If you like this volume, try: The Batman Adventures series which started in 1992 in support of the then new animated show on FOX. As we are all well aware, Batman: The Animated Series is considered to be one of the greatest interpretations of the Batman Universe ever. The show gave us Harley Quinn, and cemented in this writer’s head that Kevin Conroy is the voice of Batman. What often got overlooked or dismissed as a kids comic was The Batman Adventures comic series. This is an outstanding series, and still remains my favorite run of Batman in the 1990s. The talent that worked on this book read like a Who’s Who of great creators – Kelley Puckett, Ty Templeton, Rick Burchett, Mike Parobeck, and many more. They took the concepts introduced in the series and expanded on them month after month. DC has started a new line of trade paperbacks to reprint this run, as many of these issues are hard to find – see The Batman Adventures #12. If you are a fan of the show, you need to read this series!

Essential Killraven Vol. 1

First Published: July 2005

Contents: Amazing Adventures #18 (May 1973) to #39 (November 1976); Marvel Team-Up #45 (May 1976); Marvel Graphic Novel #7 (August 1983); and Killraven #1 (February 2001)

Key Creator Credits: Roy Thomas, Neal Adams, Gerry Conway, Marv Wolfman, Don McGregor, Keith Giffen, Howard Chaykin, Herb Trimpe, P. Craig Russell, and others

Key First Appearances: Killraven, M’Shulla, Hawk, Old Skull, Carmilla Frost, Grok, Mint Julep, Volcana Ash

Overview: You remember the Martian invasion back in 2001, right? The Martians came to Earth, destroyed governments, and left the planet as a human-breeding farm to feed the growing Martian-population. Don’t worry though, in just two short years, a red-headed human will escape the slave pits to lead a revolution, to rid the Earth of Martians and reclaim the planet for the humans. Welcome to the future (or alternate) world of Killraven!

In the early 1970s, Roy Thomas and Neal Adams collaborated to find a way to work H.G. Wells classic story, The War of the Worlds, into comic book form. Rather than do a direct adaption of the original story, they instead took the situation from the book and told a story based on the Martians successfully taking over the Earth. What would the Martians do once they occupied the Earth, and how would the humans respond. From there, the character of Killraven was developed. Originally designed to be a next generation version of Doc Savage, Killraven borrows heavily from other concepts – from Conan the Barbarian to Flash Gordon and more.

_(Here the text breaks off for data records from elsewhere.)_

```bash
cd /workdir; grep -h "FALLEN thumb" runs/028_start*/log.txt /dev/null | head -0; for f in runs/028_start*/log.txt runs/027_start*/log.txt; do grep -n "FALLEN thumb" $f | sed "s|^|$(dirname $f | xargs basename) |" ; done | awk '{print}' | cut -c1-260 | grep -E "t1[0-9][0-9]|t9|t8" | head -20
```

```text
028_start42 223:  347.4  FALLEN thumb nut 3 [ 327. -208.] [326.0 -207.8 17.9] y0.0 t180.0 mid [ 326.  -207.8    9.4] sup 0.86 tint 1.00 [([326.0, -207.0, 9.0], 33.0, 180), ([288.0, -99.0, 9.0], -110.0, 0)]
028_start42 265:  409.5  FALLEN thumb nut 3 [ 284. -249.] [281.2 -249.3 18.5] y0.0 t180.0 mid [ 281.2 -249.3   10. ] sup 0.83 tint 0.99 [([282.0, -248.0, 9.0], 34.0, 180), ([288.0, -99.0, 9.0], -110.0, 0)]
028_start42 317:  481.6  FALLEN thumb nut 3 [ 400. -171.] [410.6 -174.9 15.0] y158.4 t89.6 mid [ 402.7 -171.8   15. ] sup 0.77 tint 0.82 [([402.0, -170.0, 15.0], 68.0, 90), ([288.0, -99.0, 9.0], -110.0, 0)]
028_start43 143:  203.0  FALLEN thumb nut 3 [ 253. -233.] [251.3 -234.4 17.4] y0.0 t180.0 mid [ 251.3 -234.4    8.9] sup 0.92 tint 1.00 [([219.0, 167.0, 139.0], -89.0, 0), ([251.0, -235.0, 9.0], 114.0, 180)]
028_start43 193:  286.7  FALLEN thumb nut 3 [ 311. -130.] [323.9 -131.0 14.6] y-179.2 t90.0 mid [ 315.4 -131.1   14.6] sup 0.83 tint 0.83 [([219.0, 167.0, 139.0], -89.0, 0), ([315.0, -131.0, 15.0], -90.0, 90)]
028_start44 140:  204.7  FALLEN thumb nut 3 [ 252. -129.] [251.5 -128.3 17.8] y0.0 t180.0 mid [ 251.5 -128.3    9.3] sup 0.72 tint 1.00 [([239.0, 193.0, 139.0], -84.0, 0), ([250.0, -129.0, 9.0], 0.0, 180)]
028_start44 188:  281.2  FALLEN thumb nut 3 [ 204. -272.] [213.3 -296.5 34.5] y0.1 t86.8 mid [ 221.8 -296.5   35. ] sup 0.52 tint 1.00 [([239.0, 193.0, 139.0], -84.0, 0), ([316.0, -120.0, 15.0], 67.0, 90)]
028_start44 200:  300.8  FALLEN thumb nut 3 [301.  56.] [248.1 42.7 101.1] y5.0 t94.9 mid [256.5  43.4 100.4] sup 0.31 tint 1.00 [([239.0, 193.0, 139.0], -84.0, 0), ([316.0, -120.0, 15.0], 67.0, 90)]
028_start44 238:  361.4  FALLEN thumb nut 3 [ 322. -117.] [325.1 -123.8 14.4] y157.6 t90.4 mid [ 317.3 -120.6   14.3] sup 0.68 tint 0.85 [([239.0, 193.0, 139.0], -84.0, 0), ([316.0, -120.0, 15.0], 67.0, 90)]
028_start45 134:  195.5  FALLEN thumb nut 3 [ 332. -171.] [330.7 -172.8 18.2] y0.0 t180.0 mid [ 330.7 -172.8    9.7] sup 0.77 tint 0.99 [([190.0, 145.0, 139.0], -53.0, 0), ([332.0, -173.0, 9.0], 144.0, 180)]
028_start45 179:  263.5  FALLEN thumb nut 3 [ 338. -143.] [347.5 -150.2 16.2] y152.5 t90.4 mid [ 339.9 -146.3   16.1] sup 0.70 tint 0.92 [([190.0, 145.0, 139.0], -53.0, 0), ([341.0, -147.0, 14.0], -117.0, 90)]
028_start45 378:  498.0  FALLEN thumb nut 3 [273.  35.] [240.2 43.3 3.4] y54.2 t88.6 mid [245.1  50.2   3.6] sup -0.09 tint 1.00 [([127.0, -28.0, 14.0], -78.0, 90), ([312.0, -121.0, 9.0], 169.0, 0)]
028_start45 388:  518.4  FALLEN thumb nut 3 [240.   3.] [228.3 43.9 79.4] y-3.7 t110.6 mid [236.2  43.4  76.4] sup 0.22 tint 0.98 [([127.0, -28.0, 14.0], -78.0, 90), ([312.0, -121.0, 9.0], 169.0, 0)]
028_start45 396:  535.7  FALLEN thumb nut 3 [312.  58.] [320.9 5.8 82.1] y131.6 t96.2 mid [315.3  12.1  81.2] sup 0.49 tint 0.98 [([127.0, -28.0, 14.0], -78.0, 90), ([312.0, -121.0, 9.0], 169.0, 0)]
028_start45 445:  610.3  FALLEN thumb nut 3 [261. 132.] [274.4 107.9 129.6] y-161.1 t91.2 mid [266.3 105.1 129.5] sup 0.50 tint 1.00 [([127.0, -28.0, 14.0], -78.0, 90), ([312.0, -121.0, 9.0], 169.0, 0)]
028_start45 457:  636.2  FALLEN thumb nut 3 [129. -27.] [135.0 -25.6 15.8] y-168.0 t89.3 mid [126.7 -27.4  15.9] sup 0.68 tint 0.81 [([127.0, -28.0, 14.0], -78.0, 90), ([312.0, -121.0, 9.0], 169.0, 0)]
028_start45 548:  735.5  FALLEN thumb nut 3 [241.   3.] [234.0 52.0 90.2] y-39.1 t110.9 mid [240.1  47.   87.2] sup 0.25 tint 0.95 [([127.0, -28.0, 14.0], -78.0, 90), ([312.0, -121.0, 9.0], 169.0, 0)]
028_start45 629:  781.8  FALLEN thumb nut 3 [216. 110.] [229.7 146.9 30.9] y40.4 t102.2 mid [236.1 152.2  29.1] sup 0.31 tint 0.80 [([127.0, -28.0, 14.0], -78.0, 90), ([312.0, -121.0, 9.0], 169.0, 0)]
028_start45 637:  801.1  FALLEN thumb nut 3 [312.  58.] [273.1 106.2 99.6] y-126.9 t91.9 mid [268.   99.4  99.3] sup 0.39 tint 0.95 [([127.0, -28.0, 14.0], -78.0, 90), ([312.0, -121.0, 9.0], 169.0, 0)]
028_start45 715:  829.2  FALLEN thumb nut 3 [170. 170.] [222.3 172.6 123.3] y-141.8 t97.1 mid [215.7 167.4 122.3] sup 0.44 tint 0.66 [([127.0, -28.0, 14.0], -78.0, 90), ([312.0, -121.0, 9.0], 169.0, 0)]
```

Early on in the story, Killraven breaks free from the slave pits, and sets off on a mission to track down his long-lost brother. Along this journey, Killraven builds a band of followers that all look to him for leadership. Unfortunately, the Martians kept getting in the way of Killraven’s band on their haphazard travels around the country, and eventually the goal becomes more to rid the world of the Martians. (And yes, it if’s Marvel in the 1970s, you can fully expect a cameo crossover with Spider-Man along the way!)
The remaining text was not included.